CHICAGO -- While Gov. Pat Quinn has accused his opponent of telling voters fairy tales about balancing the budget, he provided only a hazy picture Monday of how he would close the $13 billion deficit and then move Illinois forward.

In an interview with The Associated Press, Quinn said he would solve the state's budget crisis by spending more on education. He hopes "investing in people" will help the Illinois economy grow and fill the budget hole when coupled with unspecified spending cuts and the possibility of more federal aid.

The Chicago Democrat had little to say about what he'd like to accomplish once the budget is balanced, listing ideas like expanded college scholarships and better Internet access.

"We have to have a governor who understands these basics," he said.

Quinn, 61, has aspired to lead the state for much of the past two decades. He got his chance 19 months ago, when federal agents arrested former Gov. Rod Blagojevich on corruption charges, and Quinn, then the lieutenant governor, was thrust into the top job.

He's now locked in a tight race for a full term with Republican state Sen. Bill Brady. The campaign has largely focused on who can repair the budget and put Illinois' economy back on track.

Quinn also has had to deal with criticism over an early-release prison program intended to save the state money. He halted the program last year after the AP reported some violent offenders had been set free. In the AP interview, he said he has no interest in reviving the program and instead would focus on alternative sentencing programs to reduce the prison population.

Quinn inherited a government many Illinois residents considered dishonest and crippled by the worst budget crisis in state history. He worked with lawmakers to pass major ethics laws, although not everything that reformers had wanted.

But he failed to get the budget under control, with lawmakers rejecting his calls for a tax increase and refusing to make major spending cuts.

Brady, 49, has made Quinn's call for a tax hike a major part of his campaign. He says raising taxes would be unfair to struggling families and hurt Illinois businesses. He also has accused Quinn of favoring big government when spending should be cut dramatically.

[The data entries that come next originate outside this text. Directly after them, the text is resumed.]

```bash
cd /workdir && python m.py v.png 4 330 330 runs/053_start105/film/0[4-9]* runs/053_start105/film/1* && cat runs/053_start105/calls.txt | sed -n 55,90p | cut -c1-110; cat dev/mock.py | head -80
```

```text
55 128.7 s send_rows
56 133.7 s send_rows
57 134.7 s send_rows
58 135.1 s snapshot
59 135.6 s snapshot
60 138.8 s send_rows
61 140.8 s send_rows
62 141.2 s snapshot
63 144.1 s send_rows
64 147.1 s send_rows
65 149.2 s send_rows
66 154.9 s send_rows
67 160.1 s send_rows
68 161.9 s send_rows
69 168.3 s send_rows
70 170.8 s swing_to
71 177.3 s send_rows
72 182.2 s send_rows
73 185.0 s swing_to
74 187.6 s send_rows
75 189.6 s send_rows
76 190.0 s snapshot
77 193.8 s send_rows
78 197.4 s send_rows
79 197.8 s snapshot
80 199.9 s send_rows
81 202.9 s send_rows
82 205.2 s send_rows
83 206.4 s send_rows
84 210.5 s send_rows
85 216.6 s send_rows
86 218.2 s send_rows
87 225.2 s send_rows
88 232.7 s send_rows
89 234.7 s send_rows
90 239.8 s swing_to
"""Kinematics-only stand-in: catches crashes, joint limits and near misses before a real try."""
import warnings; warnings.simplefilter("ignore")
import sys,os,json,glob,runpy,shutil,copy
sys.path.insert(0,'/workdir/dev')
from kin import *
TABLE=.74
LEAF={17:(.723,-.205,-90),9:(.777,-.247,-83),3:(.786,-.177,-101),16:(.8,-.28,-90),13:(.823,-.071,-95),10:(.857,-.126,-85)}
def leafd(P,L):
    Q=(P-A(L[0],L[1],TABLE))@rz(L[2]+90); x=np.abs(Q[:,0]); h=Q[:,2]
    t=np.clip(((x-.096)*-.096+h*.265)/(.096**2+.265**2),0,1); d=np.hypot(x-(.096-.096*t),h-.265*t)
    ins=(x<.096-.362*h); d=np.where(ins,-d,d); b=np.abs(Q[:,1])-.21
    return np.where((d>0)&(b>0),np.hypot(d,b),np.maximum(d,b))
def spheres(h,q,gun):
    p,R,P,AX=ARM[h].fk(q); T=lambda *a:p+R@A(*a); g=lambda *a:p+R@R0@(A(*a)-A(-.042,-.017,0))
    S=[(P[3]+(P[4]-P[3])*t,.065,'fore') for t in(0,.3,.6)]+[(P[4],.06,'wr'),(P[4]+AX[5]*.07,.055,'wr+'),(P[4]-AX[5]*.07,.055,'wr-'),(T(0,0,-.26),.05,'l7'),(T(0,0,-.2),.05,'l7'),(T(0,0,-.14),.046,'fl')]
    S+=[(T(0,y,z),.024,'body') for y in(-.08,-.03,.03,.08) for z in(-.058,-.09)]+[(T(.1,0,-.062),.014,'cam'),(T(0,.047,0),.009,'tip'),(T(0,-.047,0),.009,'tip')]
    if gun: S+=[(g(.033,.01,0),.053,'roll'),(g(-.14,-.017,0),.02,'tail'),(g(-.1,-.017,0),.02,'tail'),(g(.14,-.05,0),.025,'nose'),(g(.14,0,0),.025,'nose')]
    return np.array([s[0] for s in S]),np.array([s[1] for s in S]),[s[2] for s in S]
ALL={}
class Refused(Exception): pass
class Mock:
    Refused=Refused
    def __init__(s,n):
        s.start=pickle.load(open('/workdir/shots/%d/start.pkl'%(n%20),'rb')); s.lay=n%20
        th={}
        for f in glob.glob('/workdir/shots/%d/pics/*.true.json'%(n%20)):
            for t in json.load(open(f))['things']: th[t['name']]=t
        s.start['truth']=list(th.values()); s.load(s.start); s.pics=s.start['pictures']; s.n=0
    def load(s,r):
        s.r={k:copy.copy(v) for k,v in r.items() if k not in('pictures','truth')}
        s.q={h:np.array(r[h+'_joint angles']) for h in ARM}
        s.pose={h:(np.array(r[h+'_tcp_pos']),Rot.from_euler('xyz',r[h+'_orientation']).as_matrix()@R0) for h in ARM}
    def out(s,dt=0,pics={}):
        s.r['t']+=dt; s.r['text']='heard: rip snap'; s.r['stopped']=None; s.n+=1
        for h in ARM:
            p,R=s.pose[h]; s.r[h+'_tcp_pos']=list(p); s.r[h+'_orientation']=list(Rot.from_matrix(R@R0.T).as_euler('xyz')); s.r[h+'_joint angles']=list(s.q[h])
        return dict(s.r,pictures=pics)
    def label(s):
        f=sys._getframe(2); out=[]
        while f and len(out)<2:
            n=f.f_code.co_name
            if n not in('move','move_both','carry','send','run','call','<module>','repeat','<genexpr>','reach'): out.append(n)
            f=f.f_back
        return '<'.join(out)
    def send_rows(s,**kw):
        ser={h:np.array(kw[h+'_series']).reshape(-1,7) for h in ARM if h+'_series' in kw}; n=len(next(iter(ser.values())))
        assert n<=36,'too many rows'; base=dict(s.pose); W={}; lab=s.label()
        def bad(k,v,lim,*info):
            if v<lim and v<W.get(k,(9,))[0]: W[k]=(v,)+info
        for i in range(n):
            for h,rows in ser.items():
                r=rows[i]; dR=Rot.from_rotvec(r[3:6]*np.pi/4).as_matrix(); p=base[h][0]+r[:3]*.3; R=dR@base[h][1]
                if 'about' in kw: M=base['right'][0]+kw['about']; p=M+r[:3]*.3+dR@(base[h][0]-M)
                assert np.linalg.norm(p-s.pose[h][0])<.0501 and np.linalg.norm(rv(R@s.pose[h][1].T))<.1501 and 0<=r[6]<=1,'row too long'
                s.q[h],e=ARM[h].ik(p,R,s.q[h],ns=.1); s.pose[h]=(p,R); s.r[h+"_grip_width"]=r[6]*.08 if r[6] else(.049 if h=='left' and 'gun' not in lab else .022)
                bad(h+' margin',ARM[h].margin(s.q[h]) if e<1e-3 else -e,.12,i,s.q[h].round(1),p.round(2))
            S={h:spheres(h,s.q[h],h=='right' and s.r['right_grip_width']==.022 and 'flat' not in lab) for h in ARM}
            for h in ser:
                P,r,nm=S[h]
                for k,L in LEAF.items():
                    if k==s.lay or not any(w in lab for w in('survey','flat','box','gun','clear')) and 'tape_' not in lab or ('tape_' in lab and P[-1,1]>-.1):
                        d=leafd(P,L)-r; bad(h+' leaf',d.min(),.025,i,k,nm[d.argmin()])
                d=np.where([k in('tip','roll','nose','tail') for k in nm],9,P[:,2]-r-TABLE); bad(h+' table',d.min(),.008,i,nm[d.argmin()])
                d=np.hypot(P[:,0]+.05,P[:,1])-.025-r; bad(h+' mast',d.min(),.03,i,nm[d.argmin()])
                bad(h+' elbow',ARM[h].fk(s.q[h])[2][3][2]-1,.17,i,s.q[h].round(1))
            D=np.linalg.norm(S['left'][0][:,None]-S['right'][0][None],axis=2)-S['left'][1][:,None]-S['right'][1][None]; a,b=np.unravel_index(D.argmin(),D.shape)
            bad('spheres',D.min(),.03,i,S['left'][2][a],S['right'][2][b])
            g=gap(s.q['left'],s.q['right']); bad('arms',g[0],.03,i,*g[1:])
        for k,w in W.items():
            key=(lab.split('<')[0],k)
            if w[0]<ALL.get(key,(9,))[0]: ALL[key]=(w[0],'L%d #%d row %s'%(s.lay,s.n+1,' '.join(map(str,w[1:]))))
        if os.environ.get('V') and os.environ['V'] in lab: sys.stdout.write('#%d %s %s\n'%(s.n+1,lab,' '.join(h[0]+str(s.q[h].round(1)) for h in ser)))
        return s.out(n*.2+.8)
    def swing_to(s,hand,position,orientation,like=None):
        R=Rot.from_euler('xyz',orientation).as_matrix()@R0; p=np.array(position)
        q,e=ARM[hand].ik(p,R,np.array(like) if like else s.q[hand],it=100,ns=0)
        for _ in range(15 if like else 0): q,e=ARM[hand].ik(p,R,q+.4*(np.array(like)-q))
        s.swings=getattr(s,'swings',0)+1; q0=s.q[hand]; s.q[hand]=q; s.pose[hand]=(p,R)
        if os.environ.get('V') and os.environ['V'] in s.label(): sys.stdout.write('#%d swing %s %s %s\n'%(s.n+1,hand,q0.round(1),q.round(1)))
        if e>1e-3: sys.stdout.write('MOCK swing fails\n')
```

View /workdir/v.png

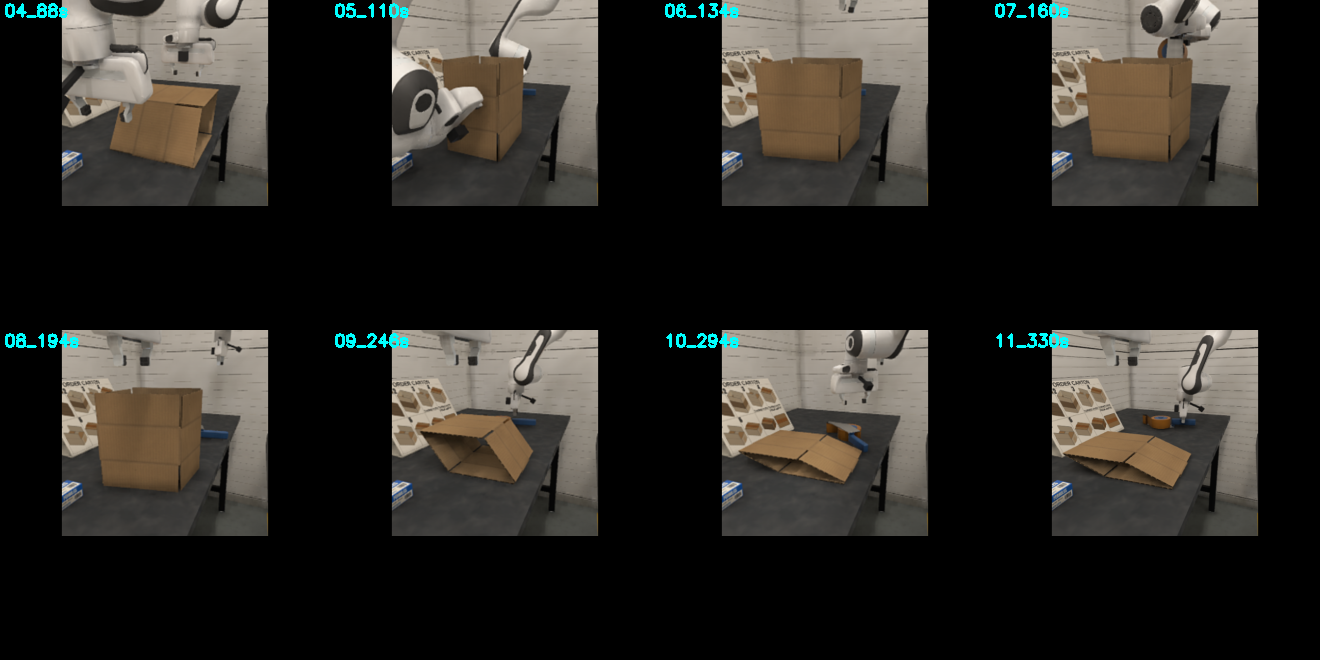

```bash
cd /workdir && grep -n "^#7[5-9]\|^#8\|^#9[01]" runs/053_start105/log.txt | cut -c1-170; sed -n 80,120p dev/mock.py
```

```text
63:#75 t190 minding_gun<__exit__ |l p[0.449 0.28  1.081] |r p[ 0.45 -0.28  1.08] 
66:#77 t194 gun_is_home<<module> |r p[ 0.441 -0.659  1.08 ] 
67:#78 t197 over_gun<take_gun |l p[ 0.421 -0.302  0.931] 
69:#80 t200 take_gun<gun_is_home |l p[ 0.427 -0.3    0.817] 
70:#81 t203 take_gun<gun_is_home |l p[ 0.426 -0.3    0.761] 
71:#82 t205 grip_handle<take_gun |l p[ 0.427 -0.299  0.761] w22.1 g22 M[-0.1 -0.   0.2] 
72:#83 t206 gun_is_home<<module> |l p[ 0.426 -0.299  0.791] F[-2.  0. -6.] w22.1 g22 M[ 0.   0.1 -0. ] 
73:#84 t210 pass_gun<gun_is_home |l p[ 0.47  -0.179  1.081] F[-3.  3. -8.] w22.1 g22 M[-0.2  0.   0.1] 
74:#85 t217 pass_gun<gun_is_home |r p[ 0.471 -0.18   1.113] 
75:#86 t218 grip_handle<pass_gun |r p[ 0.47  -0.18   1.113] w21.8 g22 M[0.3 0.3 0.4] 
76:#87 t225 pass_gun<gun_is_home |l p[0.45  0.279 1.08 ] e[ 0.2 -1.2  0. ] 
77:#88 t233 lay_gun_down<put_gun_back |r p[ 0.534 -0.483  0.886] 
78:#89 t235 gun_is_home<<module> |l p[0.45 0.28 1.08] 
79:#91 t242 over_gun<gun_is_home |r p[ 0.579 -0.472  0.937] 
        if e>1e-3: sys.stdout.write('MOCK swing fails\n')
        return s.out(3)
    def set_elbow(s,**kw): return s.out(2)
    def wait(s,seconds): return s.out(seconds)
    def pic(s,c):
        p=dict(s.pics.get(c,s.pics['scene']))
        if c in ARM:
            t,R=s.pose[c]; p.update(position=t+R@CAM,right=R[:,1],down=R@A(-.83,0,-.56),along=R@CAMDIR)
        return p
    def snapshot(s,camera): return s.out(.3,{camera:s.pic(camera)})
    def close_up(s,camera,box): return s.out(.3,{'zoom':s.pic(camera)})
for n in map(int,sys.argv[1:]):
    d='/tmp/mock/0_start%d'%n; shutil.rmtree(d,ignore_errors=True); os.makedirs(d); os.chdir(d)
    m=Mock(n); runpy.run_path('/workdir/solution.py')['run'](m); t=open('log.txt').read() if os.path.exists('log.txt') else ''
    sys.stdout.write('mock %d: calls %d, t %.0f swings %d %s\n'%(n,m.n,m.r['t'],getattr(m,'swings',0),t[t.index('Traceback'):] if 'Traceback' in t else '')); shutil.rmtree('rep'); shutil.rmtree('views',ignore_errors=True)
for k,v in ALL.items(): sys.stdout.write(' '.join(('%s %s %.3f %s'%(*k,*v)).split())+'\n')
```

Most recent polls have found the two candidates virtually tied. A poll released Monday by Suffolk University shows Quinn with a small lead - 43 percent to Brady's 37 percent. But the poll, conducted by telephone Sept. 30-Oct. 3, has a 4.4 point margin of error. That means the race is too close to call.

Quinn accused Brady of misleading voters about the budget because he lacks the courage to make tough choices. He also predicted Brady, if elected, would wind up trying to raise taxes.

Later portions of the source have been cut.